Faith is a point of contact and contention for the Meyers. Miriam is devout and embraces Judaism, while David, a religious studies professor, gradually moves away from his faith and rejects it outright just prior to his wife’s death. A heart attack, however, alters his perspective and he becomes obsessed with the Kabbalah, focusing on its Tree of Life and the spiritual meaning it might hold for him personally.
The quest for true spirituality—which Miriam embodied—also drives Lev and Samara, who are so scarred emotionally that they do not fathom how deeply they are touched by their mother’s death. Lev follows Miriam’s example and finds meaning in orthodox practice, while Samara, after her father dies while out running, takes on his fixation with the Kaballah’s Tree of Life and goes to the extreme of binding herself “to each of its ten vessels in turn,” seeking unity “with the divine source of all being.” The need to rescue Samara from misguided spiritual devotion brings about the climax of the novel.

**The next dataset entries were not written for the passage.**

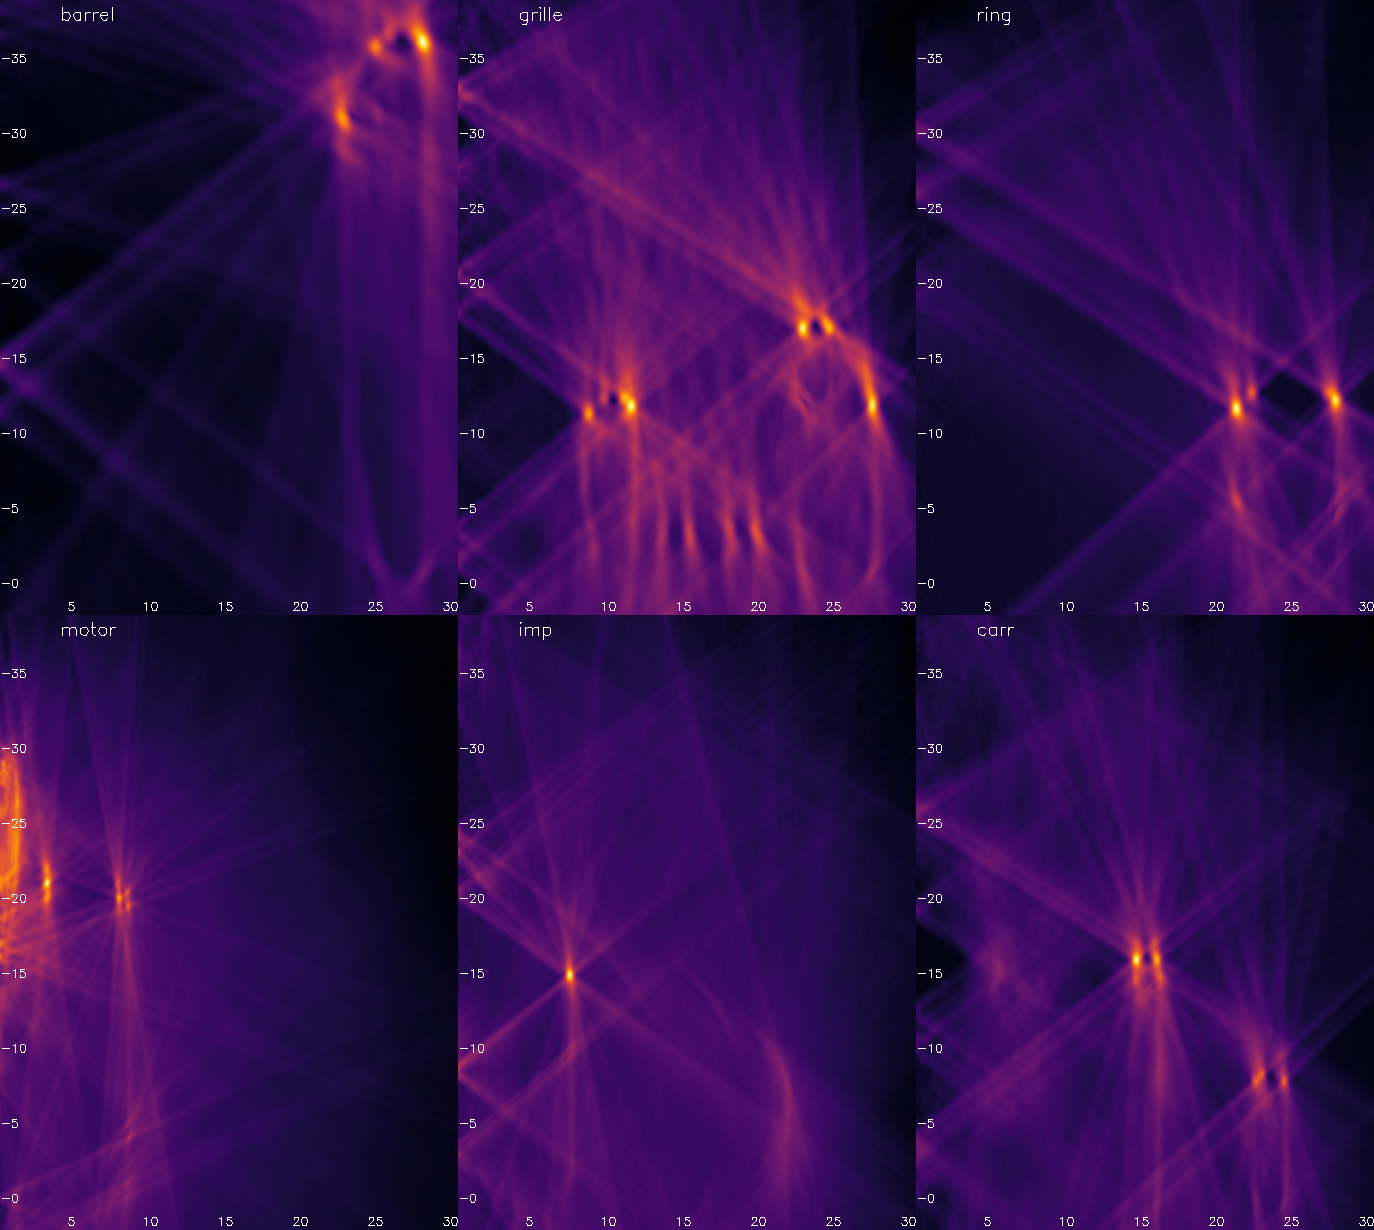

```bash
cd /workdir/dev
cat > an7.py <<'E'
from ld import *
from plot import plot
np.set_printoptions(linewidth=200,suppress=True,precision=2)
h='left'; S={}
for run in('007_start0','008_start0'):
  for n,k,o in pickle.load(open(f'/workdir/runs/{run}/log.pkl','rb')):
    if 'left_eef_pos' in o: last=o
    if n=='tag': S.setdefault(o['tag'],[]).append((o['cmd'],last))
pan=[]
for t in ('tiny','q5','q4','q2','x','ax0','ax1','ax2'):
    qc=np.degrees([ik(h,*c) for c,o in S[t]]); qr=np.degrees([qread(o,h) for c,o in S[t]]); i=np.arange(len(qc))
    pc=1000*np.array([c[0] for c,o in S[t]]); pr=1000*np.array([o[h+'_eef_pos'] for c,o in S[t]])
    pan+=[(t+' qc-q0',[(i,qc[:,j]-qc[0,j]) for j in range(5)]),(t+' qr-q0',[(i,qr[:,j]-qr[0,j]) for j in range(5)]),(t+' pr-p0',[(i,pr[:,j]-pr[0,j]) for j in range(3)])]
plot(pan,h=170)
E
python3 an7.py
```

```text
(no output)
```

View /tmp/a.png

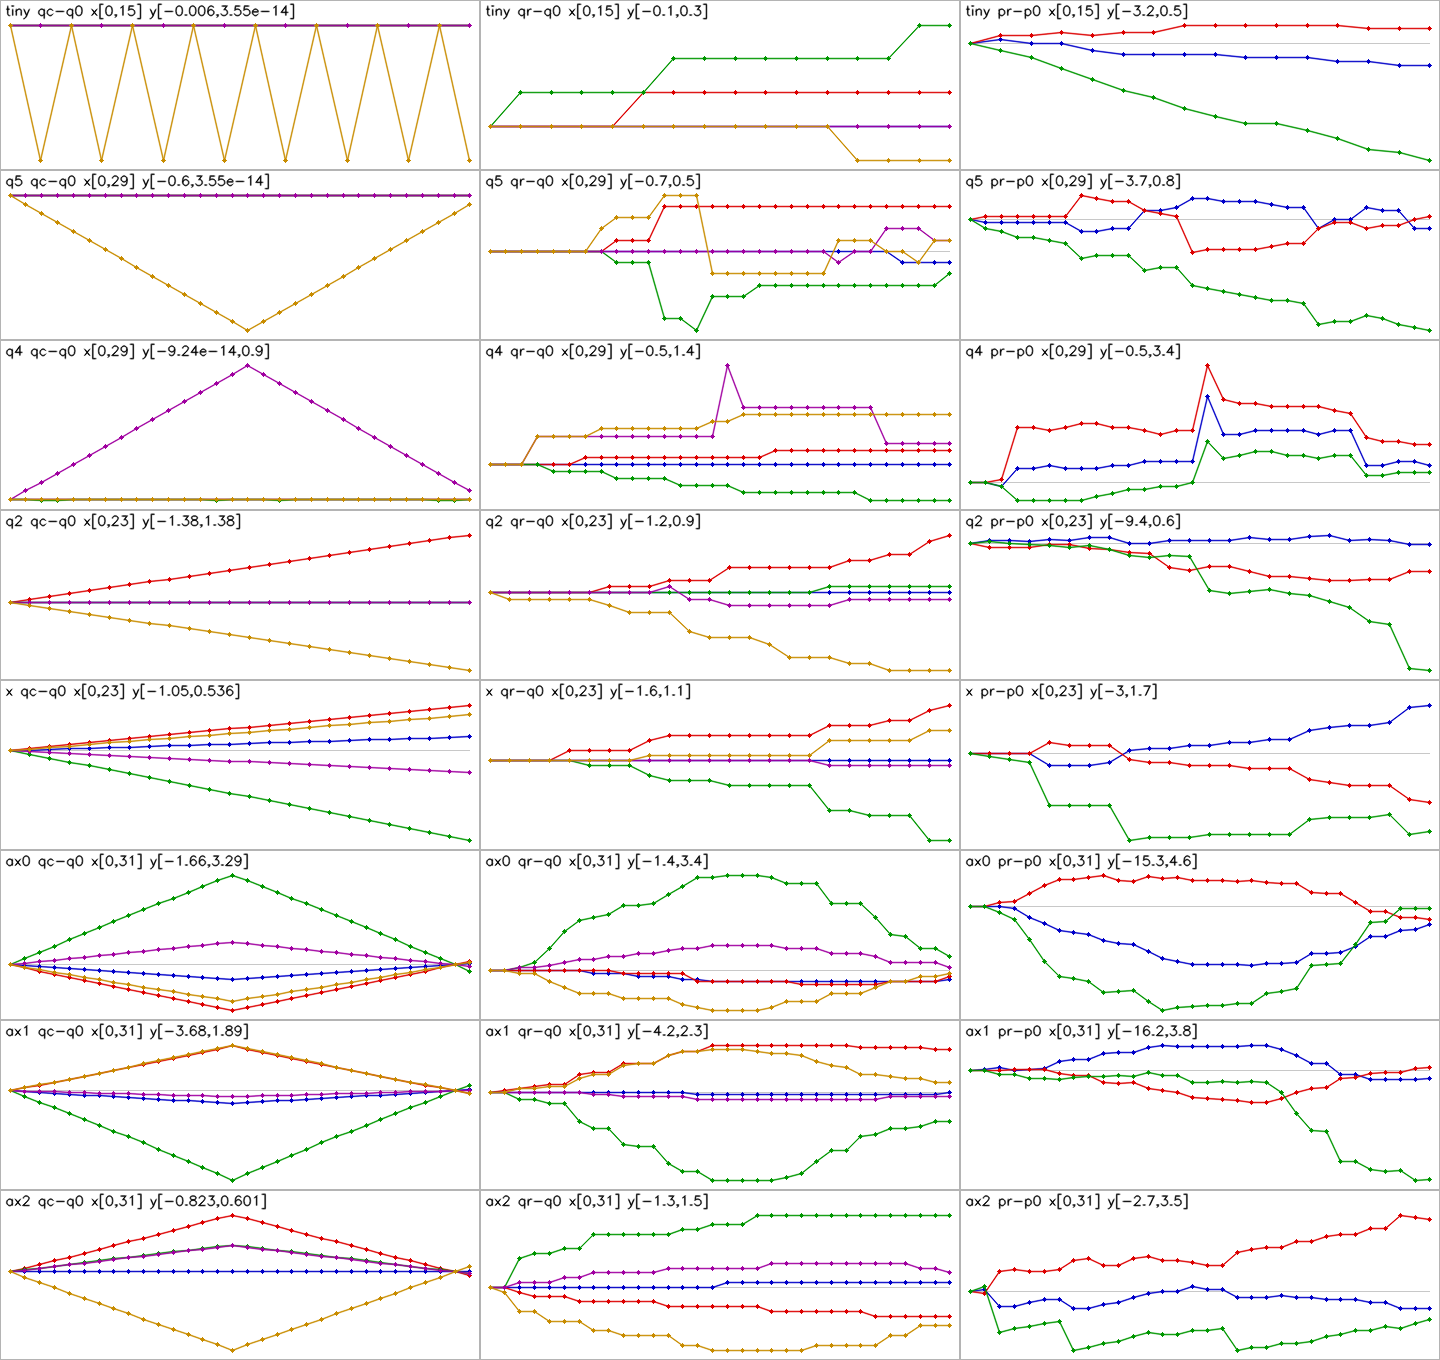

In addition to the Meyers, Samuel’s large cast of neighbourhood characters includes Alex, a childhood friend of Lev and Samara who understands the world through science rather than religion; Holocaust survivors Chaim and Chaya Glassman, sweethearts who reunite long after the war and share a loving but silent marriage; and Mr. Katz, an observant Jew whose eccentricities prove prescient. Each turns to the word, in its various forms, to quell personal suffering and find meaning in life: biblical texts, the teachings of Kabbalah, scholarly treatises, scientific studies, even King Lear.
In writing this novel, Samuel set herself an ambitious task: to fashion a narrative out of the disparate threads of Jewish tradition and mysticism; the Holocaust; heterosexual and lesbian love; trauma and human resilience. In fact, The Mystics of Mile End is beautifully executed. Its thematic focus on faith and human connection is mirrored in its plot, which is carefully aligned across character and events, but is neither heavy-handed nor false. The ending, which unites the various characters—orphaned children, friends, lovers, neighbours—gestures outward toward personal attachment as the way forward through trauma. That the gesture rings true is the novel’s great achievement.